Recently I met a family who decided it was high time to reinstitute monthly Sunday dinners at the home farm. This was a chance for the farmers and non-farmers to keep connected as a family and have a real thread of conversation to keep “in the loop” about farm activities. Everyone is proud of their multi-generation farm, and they want the legacy of happy farm memories to continue.

Christmas for you may be about making memories. Sometimes our expectations are not met, and yet we can still be content and grateful for the celebration that transpired.

One Christmas in New Zealand, we were embraced by a farm family who gave us stockings filled with New Zealand specialties, a Church service, and a delicious meal. The delightful part for the kids was seeing Gramps shoot a rabbit and skin it. This event was not on my list of “things to happen to be a great Christmas memory.” Sometimes we just have to let go and live in the present moment. If you do not have huge expectations of perfection, you might be surprised at the simple pleasures of celebrating together that bring you joy.

Richness in a relationship is paramount to me. That is why I just took down last year’s Christmas photos that were encroaching on the wall space of a favorite oil painting. Folks come into my home and review the faces on the wall to identify themselves, or a connection to a familiar visage.

We Are All Longing for Connection

Gerrard’s research also showed that the more resilient farm folks stayed connected to their community and each other. Sadly, there are fewer “friendly” farmers, according to some interviews I have done recently with farm managers challenged to expand their land base. The old rural etiquette of treating neighbors with kindness and respect is being eroded. Folks who rent land for two decades are not necessarily the ones given first right of refusal to purchase the soil that they have nurtured for many harvests. Some neighbors do not have time to chat anymore.

What kinds of connections are you longing for this month?

I smile inwardly when folks ask “Are you ready for Christmas?” as if it is a badge of some weird martyrdom type honor to say  “I will never get it all done!” Happy people do not care what the house looks like, and whether the cookies are from Martha Stewart’s recipe collection. Families are longing to linger at the table of hospitality and friendship. Christmas will come “ready or not!”

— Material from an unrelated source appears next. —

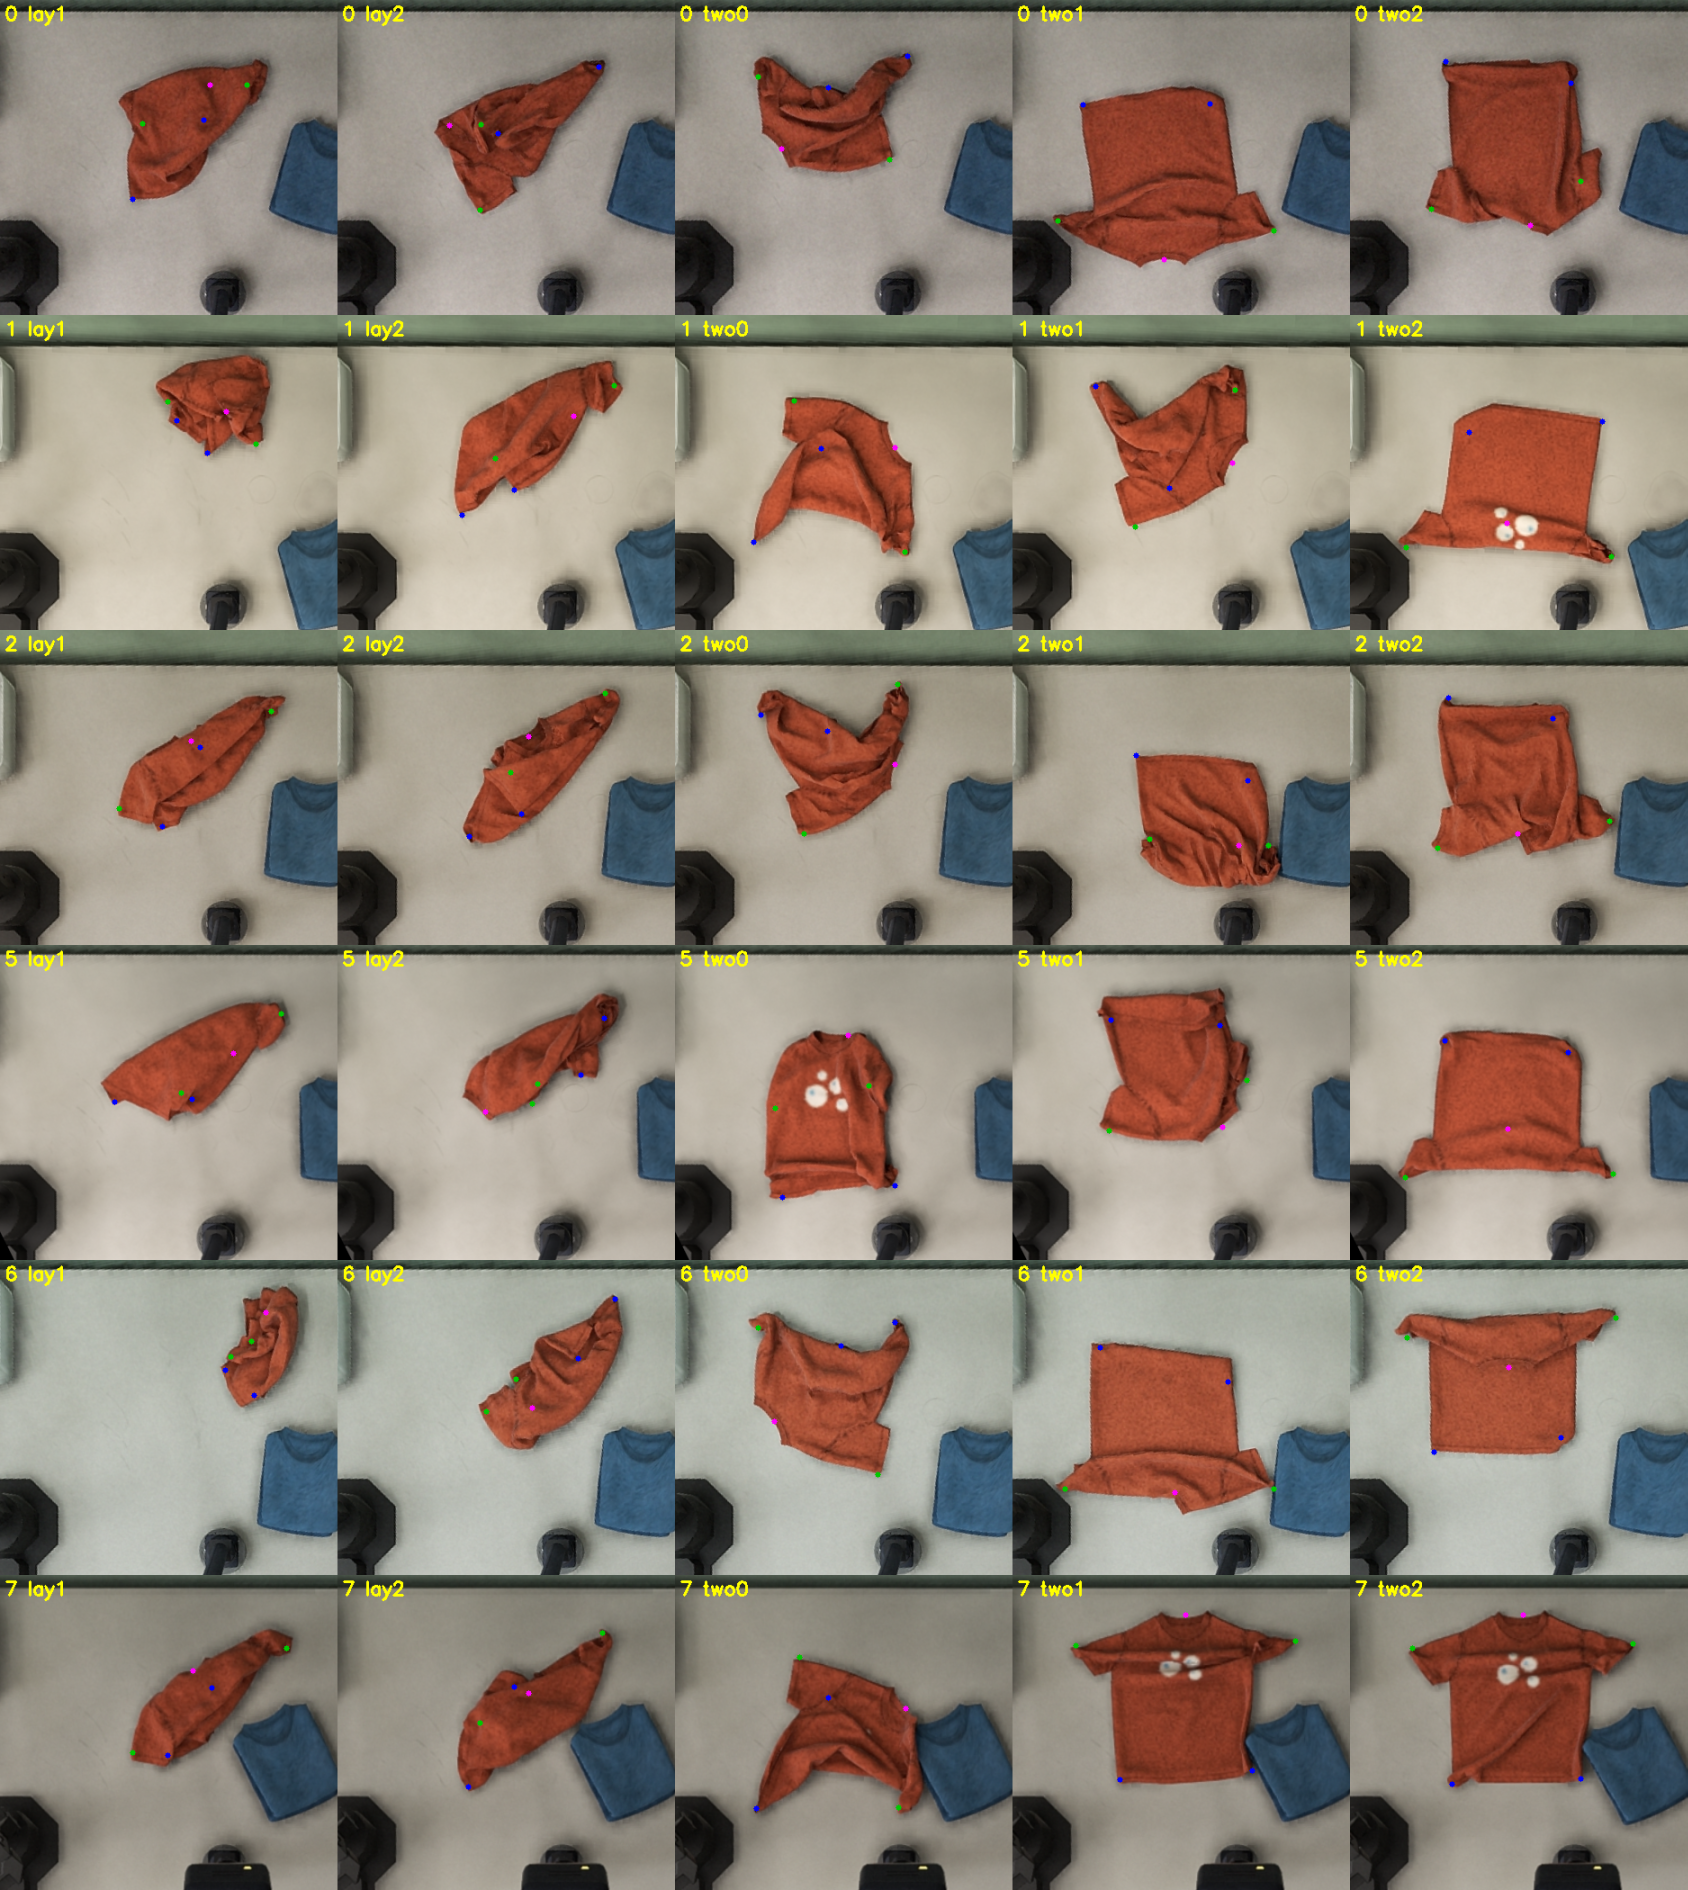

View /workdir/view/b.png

Sadly in our neighborhood, life-long friends have moved west, north to the city, and some have stopped calling for a visit. Maybe it is time to be intentional about reconnecting with family and friends. A phone call or text is easy, yet so many people do not decide to reach out and communicate the invitation to share life and make new memories.

[Tweet “12 ways you can celebrate #Christmas on the #farm with new & old connections.”]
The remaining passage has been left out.